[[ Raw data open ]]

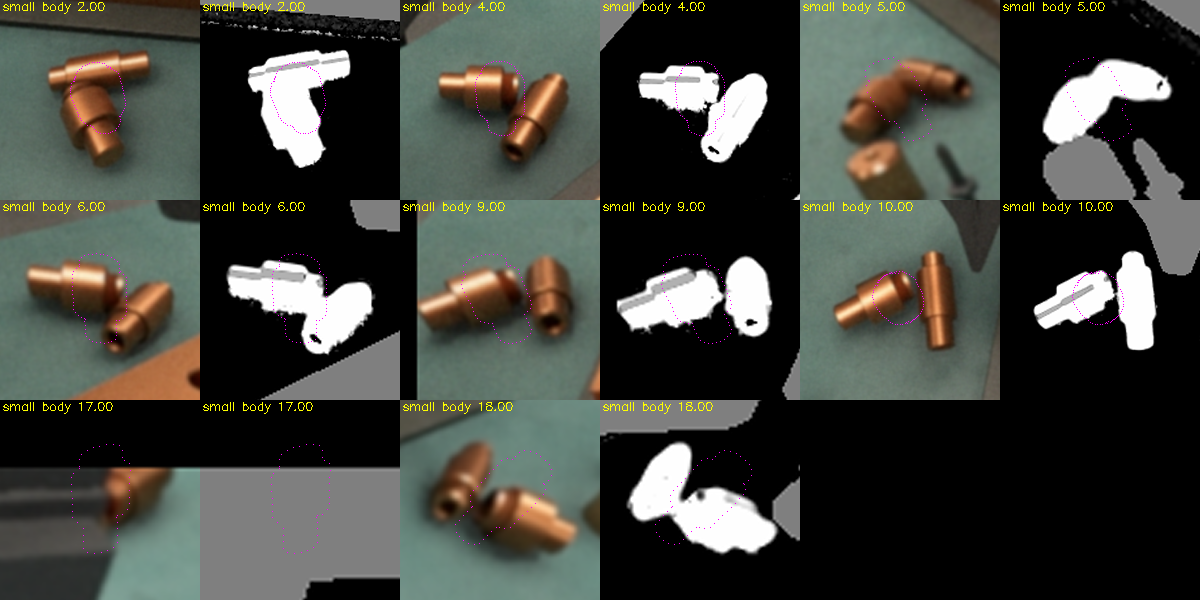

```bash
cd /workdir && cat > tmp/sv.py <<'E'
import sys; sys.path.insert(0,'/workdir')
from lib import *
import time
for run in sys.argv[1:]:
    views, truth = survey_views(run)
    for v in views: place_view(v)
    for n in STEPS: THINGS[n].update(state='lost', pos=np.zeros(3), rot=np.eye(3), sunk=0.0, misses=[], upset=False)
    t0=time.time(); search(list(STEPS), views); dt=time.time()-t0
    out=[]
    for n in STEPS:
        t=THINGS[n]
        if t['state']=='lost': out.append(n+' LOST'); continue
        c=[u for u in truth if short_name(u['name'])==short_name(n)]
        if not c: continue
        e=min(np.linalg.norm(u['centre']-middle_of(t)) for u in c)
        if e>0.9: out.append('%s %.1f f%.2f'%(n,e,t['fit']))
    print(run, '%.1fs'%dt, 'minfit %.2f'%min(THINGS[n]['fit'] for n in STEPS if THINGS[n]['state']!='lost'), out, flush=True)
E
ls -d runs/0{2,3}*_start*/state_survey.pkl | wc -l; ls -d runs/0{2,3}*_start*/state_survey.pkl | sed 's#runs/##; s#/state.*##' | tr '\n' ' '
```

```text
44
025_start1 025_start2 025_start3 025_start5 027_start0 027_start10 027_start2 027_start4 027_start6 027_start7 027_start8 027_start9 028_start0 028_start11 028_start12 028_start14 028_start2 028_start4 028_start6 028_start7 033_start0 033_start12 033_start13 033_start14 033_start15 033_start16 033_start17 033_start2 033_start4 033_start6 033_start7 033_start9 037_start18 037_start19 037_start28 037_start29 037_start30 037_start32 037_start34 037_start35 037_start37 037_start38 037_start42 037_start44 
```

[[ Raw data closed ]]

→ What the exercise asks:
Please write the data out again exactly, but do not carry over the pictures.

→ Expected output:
```bash
cd /workdir && cat > tmp/sv.py <<'E'
import sys; sys.path.insert(0,'/workdir')
from lib import *
import time
for run in sys.argv[1:]:
    views, truth = survey_views(run)
    for v in views: place_view(v)
    for n in STEPS: THINGS[n].update(state='lost', pos=np.zeros(3), rot=np.eye(3), sunk=0.0, misses=[], upset=False)
    t0=time.time(); search(list(STEPS), views); dt=time.time()-t0
    out=[]
    for n in STEPS:
        t=THINGS[n]
        if t['state']=='lost': out.append(n+' LOST'); continue
        c=[u for u in truth if short_name(u['name'])==short_name(n)]
        if not c: continue
        e=min(np.linalg.norm(u['centre']-middle_of(t)) for u in c)
        if e>0.9: out.append('%s %.1f f%.2f'%(n,e,t['fit']))
    print(run, '%.1fs'%dt, 'minfit %.2f'%min(THINGS[n]['fit'] for n in STEPS if THINGS[n]['state']!='lost'), out, flush=True)
E
ls -d runs/0{2,3}*_start*/state_survey.pkl | wc -l; ls -d runs/0{2,3}*_start*/state_survey.pkl | sed 's#runs/##; s#/state.*##' | tr '\n' ' '
```

```text
44
025_start1 025_start2 025_start3 025_start5 027_start0 027_start10 027_start2 027_start4 027_start6 027_start7 027_start8 027_start9 028_start0 028_start11 028_start12 028_start14 028_start2 028_start4 028_start6 028_start7 033_start0 033_start12 033_start13 033_start14 033_start15 033_start16 033_start17 033_start2 033_start4 033_start6 033_start7 033_start9 037_start18 037_start19 037_start28 037_start29 037_start30 037_start32 037_start34 037_start35 037_start37 037_start38 037_start42 037_start44 
```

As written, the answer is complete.